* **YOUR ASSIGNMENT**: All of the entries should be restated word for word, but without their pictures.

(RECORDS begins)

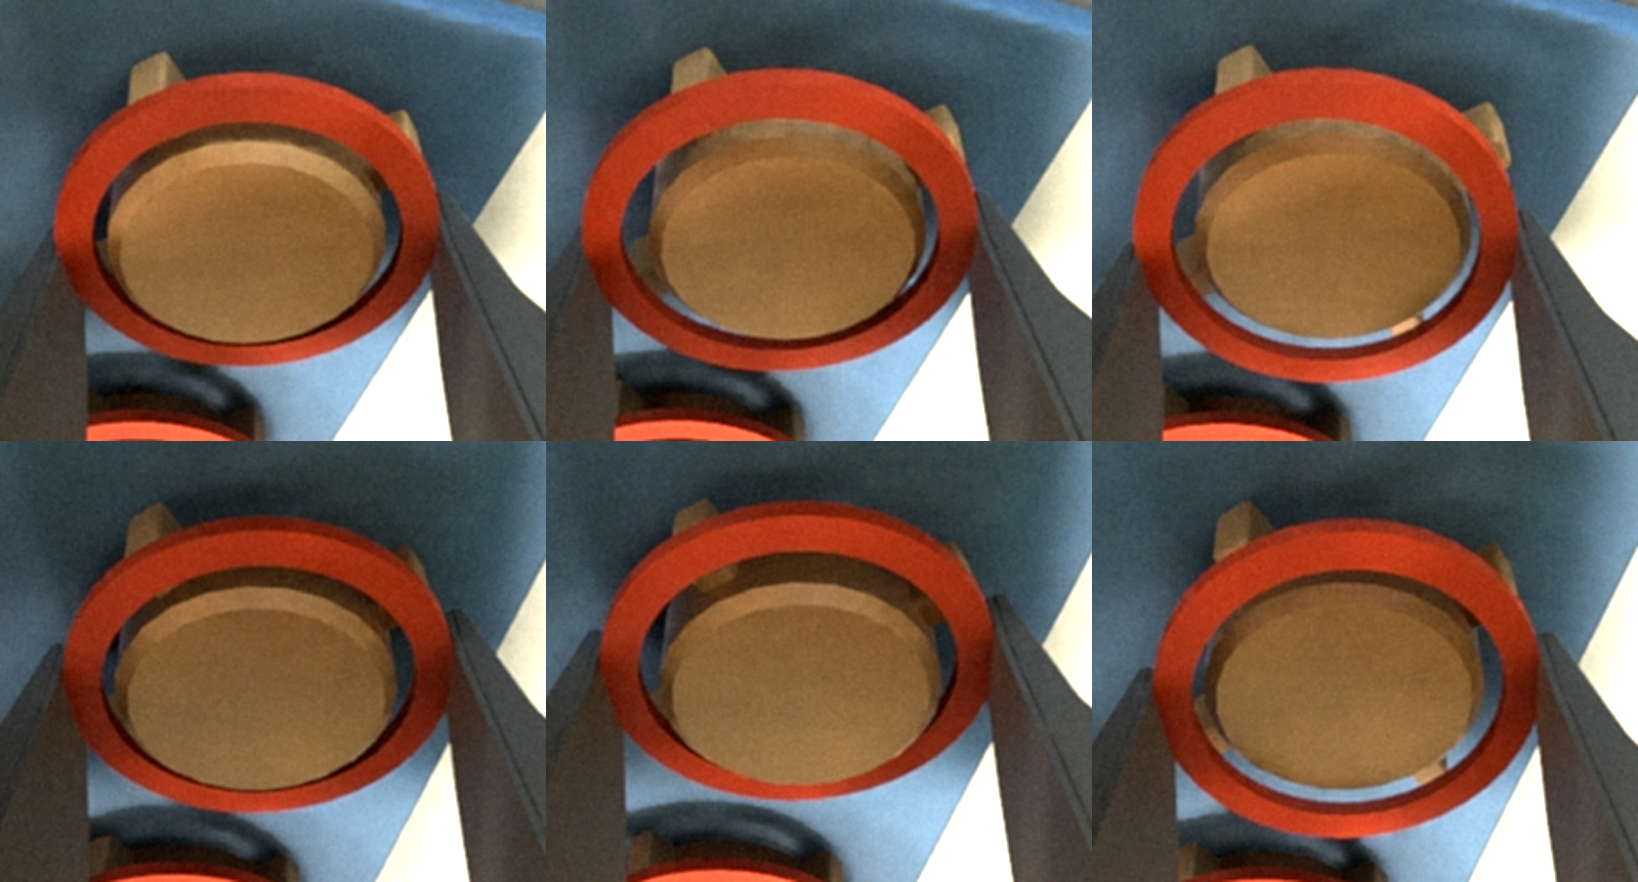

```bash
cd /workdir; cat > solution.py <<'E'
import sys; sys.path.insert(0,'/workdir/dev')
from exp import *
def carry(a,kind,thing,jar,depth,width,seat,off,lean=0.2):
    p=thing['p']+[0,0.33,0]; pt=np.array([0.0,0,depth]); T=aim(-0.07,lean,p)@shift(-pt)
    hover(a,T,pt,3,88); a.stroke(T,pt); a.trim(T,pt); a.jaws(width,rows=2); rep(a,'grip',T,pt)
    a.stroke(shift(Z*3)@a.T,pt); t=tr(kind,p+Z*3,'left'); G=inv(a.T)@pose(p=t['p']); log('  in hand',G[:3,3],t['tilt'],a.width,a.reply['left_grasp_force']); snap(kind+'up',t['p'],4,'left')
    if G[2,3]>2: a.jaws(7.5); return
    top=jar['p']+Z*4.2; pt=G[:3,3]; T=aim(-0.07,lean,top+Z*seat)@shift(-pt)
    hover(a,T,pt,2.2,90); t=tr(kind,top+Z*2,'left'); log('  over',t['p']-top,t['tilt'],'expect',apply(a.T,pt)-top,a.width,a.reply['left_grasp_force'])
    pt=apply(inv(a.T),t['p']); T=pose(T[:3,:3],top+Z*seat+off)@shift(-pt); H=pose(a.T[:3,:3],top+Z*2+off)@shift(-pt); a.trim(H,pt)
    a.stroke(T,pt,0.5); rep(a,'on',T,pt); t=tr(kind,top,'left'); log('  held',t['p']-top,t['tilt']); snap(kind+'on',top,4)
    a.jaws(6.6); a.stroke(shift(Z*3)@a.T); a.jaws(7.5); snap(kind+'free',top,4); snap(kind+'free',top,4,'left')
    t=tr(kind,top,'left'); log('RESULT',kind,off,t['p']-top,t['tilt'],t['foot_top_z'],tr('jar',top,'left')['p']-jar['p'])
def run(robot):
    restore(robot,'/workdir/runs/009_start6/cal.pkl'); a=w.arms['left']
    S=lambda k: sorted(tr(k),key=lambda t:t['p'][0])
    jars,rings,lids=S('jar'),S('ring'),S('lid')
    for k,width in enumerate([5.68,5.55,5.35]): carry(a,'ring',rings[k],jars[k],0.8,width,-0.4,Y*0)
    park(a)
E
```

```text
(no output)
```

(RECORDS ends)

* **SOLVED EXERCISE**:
```bash
cd /workdir; cat > solution.py <<'E'
import sys; sys.path.insert(0,'/workdir/dev')
from exp import *
def carry(a,kind,thing,jar,depth,width,seat,off,lean=0.2):
    p=thing['p']+[0,0.33,0]; pt=np.array([0.0,0,depth]); T=aim(-0.07,lean,p)@shift(-pt)
    hover(a,T,pt,3,88); a.stroke(T,pt); a.trim(T,pt); a.jaws(width,rows=2); rep(a,'grip',T,pt)
    a.stroke(shift(Z*3)@a.T,pt); t=tr(kind,p+Z*3,'left'); G=inv(a.T)@pose(p=t['p']); log('  in hand',G[:3,3],t['tilt'],a.width,a.reply['left_grasp_force']); snap(kind+'up',t['p'],4,'left')
    if G[2,3]>2: a.jaws(7.5); return
    top=jar['p']+Z*4.2; pt=G[:3,3]; T=aim(-0.07,lean,top+Z*seat)@shift(-pt)
    hover(a,T,pt,2.2,90); t=tr(kind,top+Z*2,'left'); log('  over',t['p']-top,t['tilt'],'expect',apply(a.T,pt)-top,a.width,a.reply['left_grasp_force'])
    pt=apply(inv(a.T),t['p']); T=pose(T[:3,:3],top+Z*seat+off)@shift(-pt); H=pose(a.T[:3,:3],top+Z*2+off)@shift(-pt); a.trim(H,pt)
    a.stroke(T,pt,0.5); rep(a,'on',T,pt); t=tr(kind,top,'left'); log('  held',t['p']-top,t['tilt']); snap(kind+'on',top,4)
    a.jaws(6.6); a.stroke(shift(Z*3)@a.T); a.jaws(7.5); snap(kind+'free',top,4); snap(kind+'free',top,4,'left')
    t=tr(kind,top,'left'); log('RESULT',kind,off,t['p']-top,t['tilt'],t['foot_top_z'],tr('jar',top,'left')['p']-jar['p'])
def run(robot):
    restore(robot,'/workdir/runs/009_start6/cal.pkl'); a=w.arms['left']
    S=lambda k: sorted(tr(k),key=lambda t:t['p'][0])
    jars,rings,lids=S('jar'),S('ring'),S('lid')
    for k,width in enumerate([5.68,5.55,5.35]): carry(a,'ring',rings[k],jars[k],0.8,width,-0.4,Y*0)
    park(a)
E
```

```text
(no output)
```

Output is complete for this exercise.